ASX Slides Amid Strong US Jobs Data and Rate Concerns

2 min read | January 13, 2025 11:16 AM AEDT | By Team Kalkine Media

Highlights 

  • ASX declines as stronger US jobs data impacts market sentiment. 
  • Australian dollar hits its lowest level since 2020 amid US dollar strength. 
  • Mixed performance from mining and energy sectors, with some gainers like (DYL). 

The Australian share market opened the week in the red, mirroring declines on Wall Street as stronger-than-expected US job data heightened concerns about the Federal Reserve’s cautious stance on rate adjustments.
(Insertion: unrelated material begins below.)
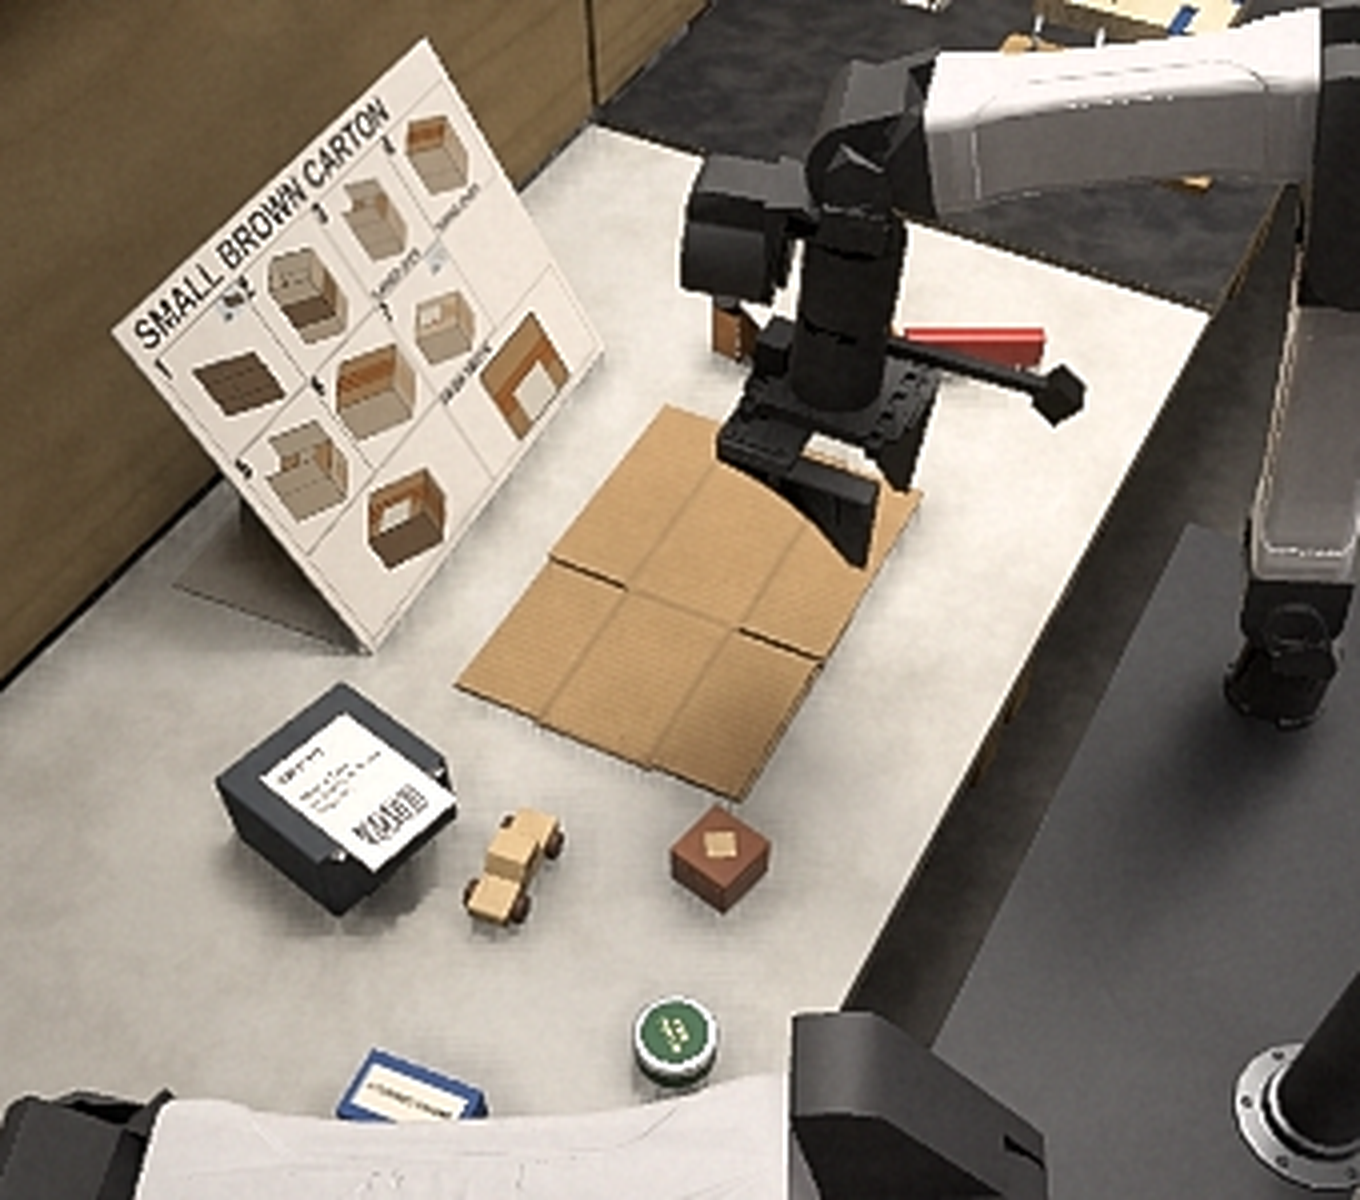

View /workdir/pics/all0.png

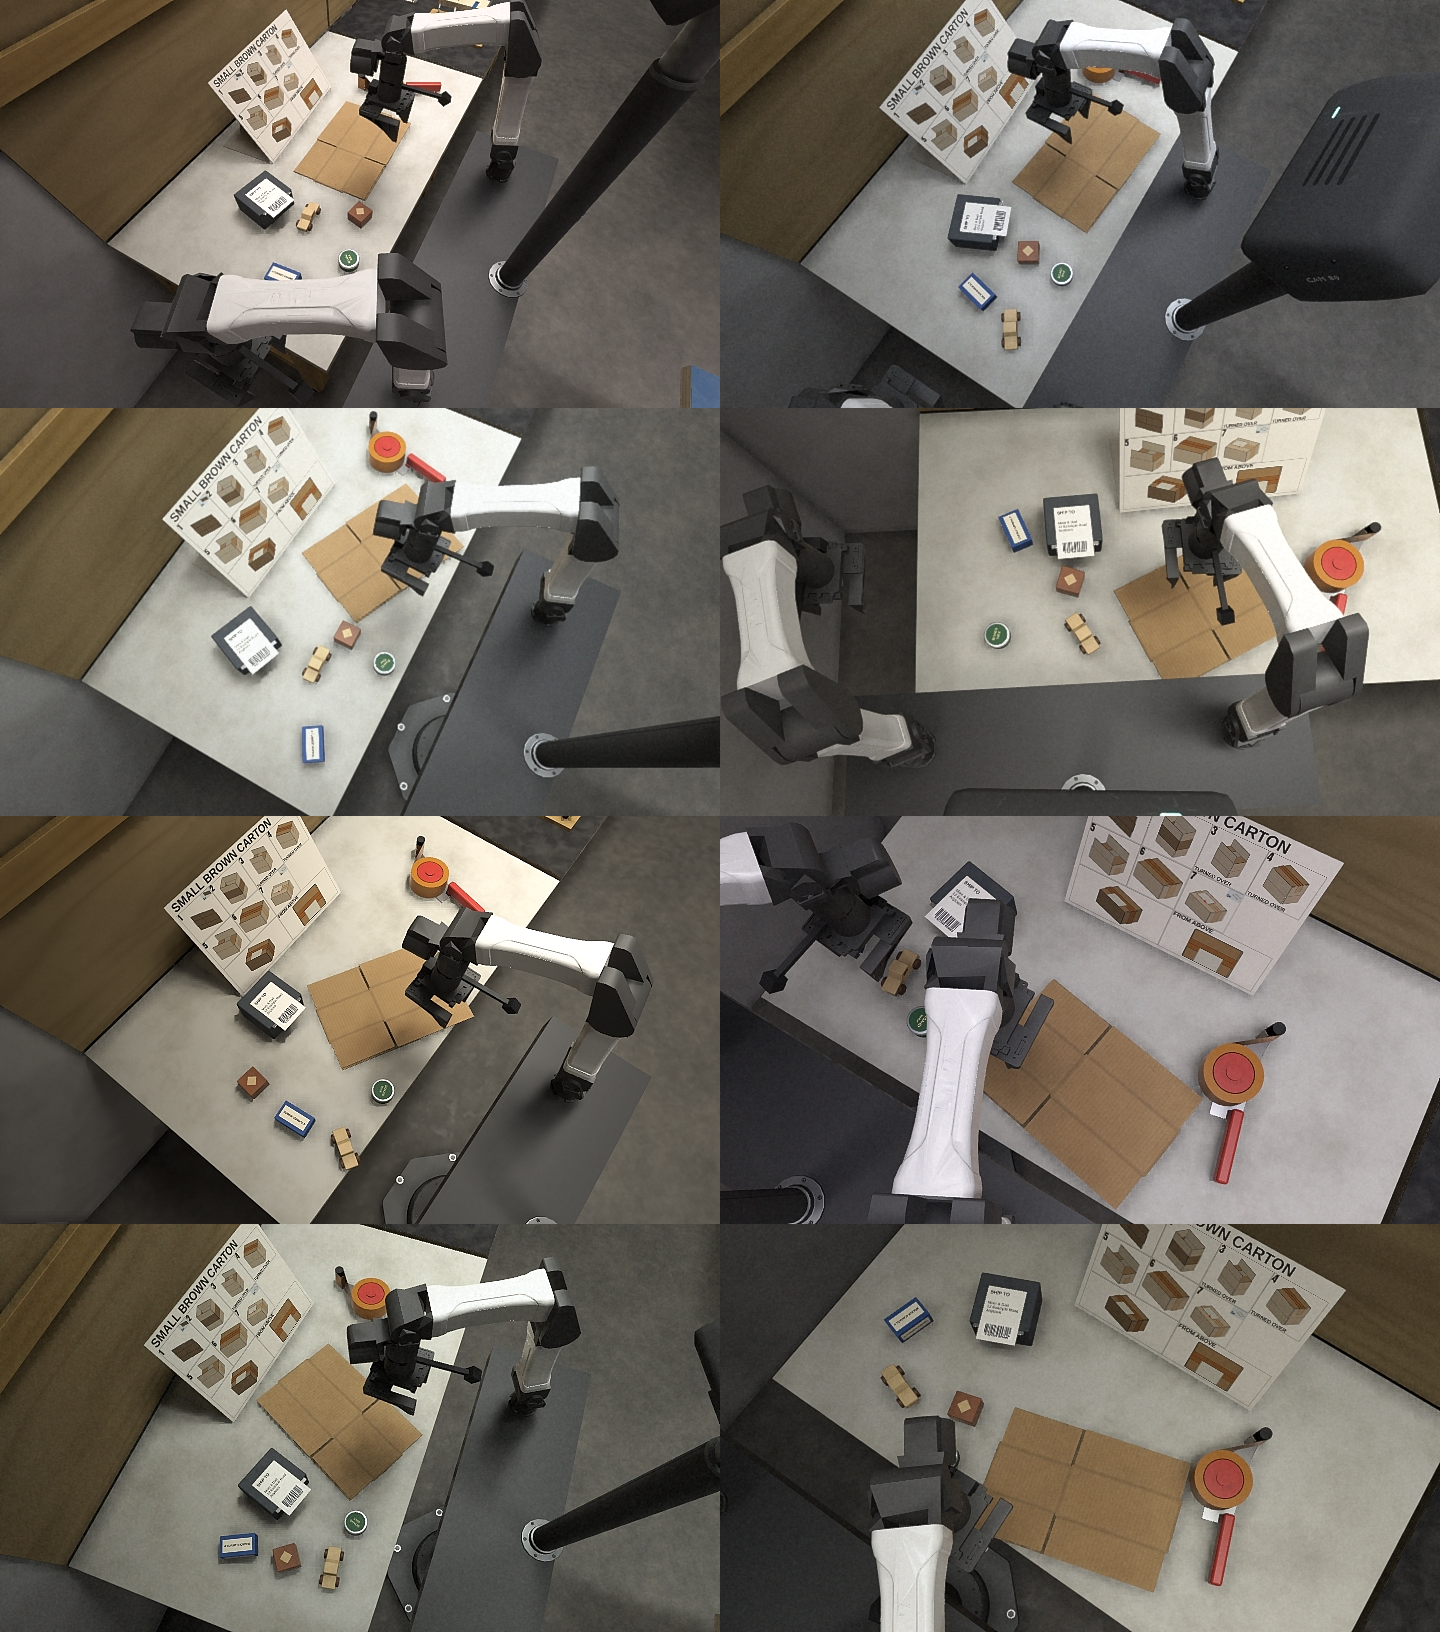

The benchmark S&P/ASX 200 fell 86.9 points (1.05%), settling at 8,207.20 as of Monday morning, slipping below its 50-day moving average. 

This marks a 0.52% decline over the past five trading days, although the index remains up by 9.45% on an annual basis. 

US Data Pressures Global Markets 

US December nonfarm payrolls surprised markets by rising 256,000, surpassing forecasts of 165,000, while the unemployment rate ticked down to 4.1%. These numbers reflect a robust US labor market, potentially delaying further rate adjustments by the Federal Reserve. 

A stronger US dollar has also pressured the Australian dollar, which dipped to $0.6149 — its weakest level since 2020. 

Sector Movements and Key Players 

All 11 sectors of the S&P/ASX 200 posted losses in early trade, with materials down 0.19%, industrials off 0.11%, and energy slipping by 0.02%. 

Uranium miners, however, bucked the broader trend. (ASX:DYL) gained 1.88% to $1.22, while (ASX:PDN) rose 1.52% to $8.03, supported by steady demand in the energy transition landscape. 

Mining services provider (ASX:NRW) fell sharply by 7.61% to $3.52 following the resignation of CFO Richard Simons. While the search for a permanent replacement is underway, Alexander Hall will step in as acting CFO. 

Market Benchmarks and Broader Implications 

The S&P/ASX 200, comprising the 200 largest companies listed on the ASX by float-adjusted market capitalisation, is considered Australia’s key institutional investable benchmark. It represents approximately 80% of the country’s equity market. 

Looking ahead, analysts suggest monitoring key economic releases from Asia and Europe for potential direction in commodity and equity markets. Volatility may persist as global central bank policies continue to weigh on investor sentiment.